Luis Farías Mackey
Lo único que no traiciona de Adán Augusto es su cara de “rómpeme la madre”, más fiel a él que la misma jirafa. Por cierto, imposible saber quién está más desquiciado: quién regala jirafas a la amante, o la que las acepta. De entre ambos, solo del animal se puede alegar salud mental.
La faz vejatoria que precede y delata al interfecto es su peor chivato y compañero. A él mismo, espécimen tardío del priísmo tropical en decadencia, ni sus otrora copartidarios lo soportaban, su fama ganada a pulso era de zafio y petulante, y nadie podrá alegar hoy mejoría alguna.

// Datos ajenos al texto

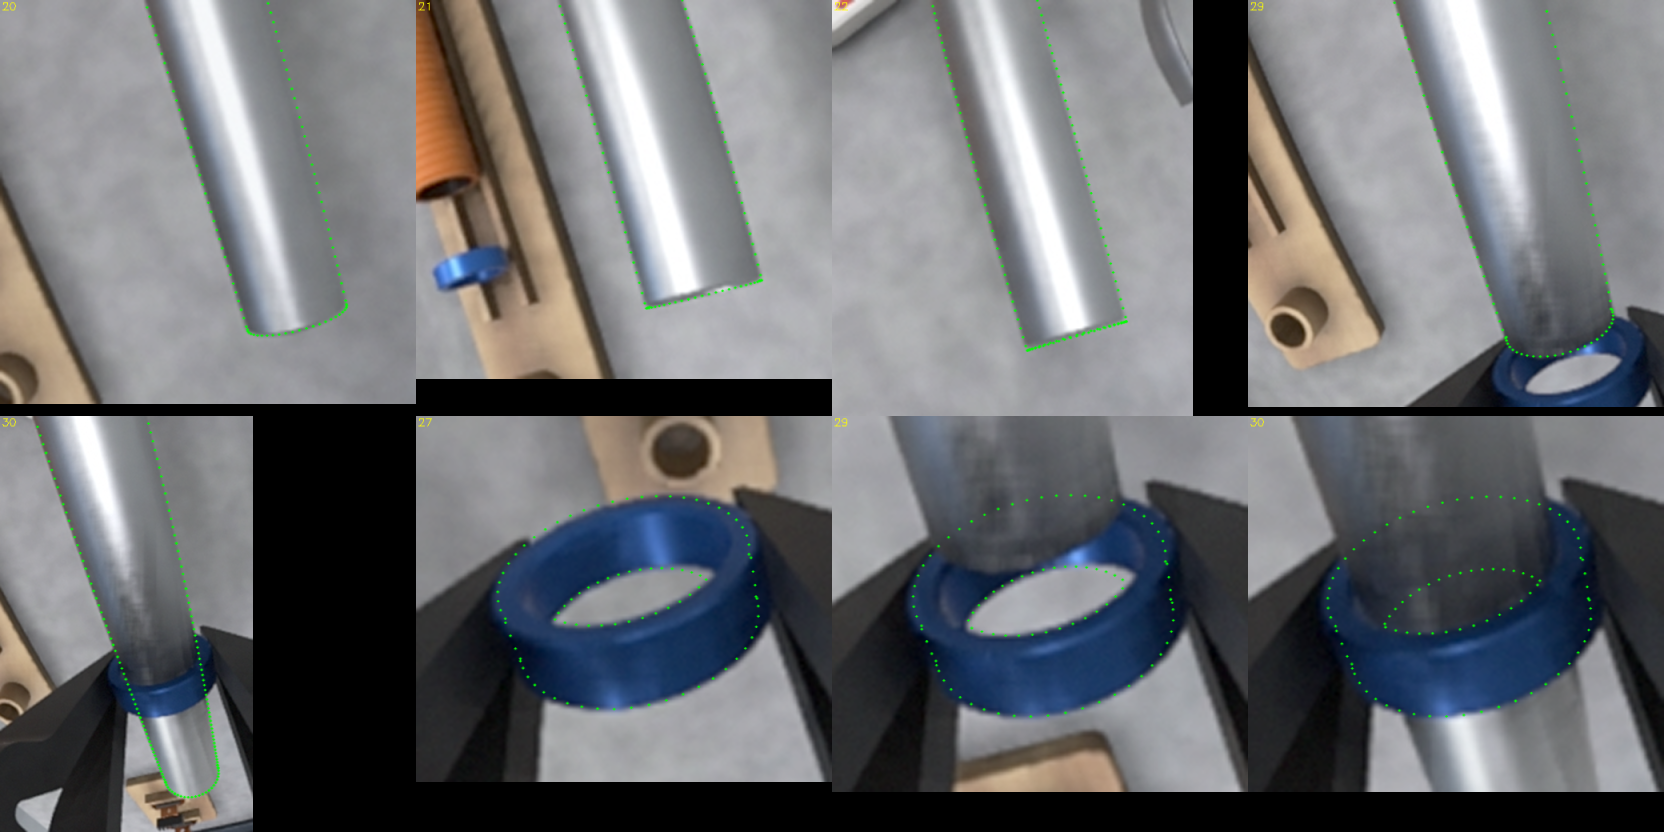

La supuesta hermandad alegada entre los dos López no se sostiene. El hermano de sangre asesinado —José Ramón—, mediaba del que devino prófugo —Andrés Manuel— un año de diferencia, pero éste, de entonces quince primaveras, distaba del niño mimado de la casa refugio en diez años de infante. Uno adolescente, mesiánico y delirante; el otro, costra supurante y mimada. Uno huido, otro insoportable. ¿Hermandad? ¡Pamplinas! Andrés Manuel ya extorsionaba al barrio cuando Adán Augusto en calcetas jugaba a cesariarse entre oropeles
El supuesto hermano no alcanzó a descubrir las dotes salvíficas del casi gemelo ni compartiendo techo y mesa durante años; fue hasta que el mesías requirió ardides notariales para lavar las búsquedas en efectivo que caracterizan su eterno haber que el ciego engreído fue tirado del caballo y deslumbrado por la verdad absoluta y los negocios sin fin. Muchos apóstoles tempranos no se lo perdonan, ni perdonaran.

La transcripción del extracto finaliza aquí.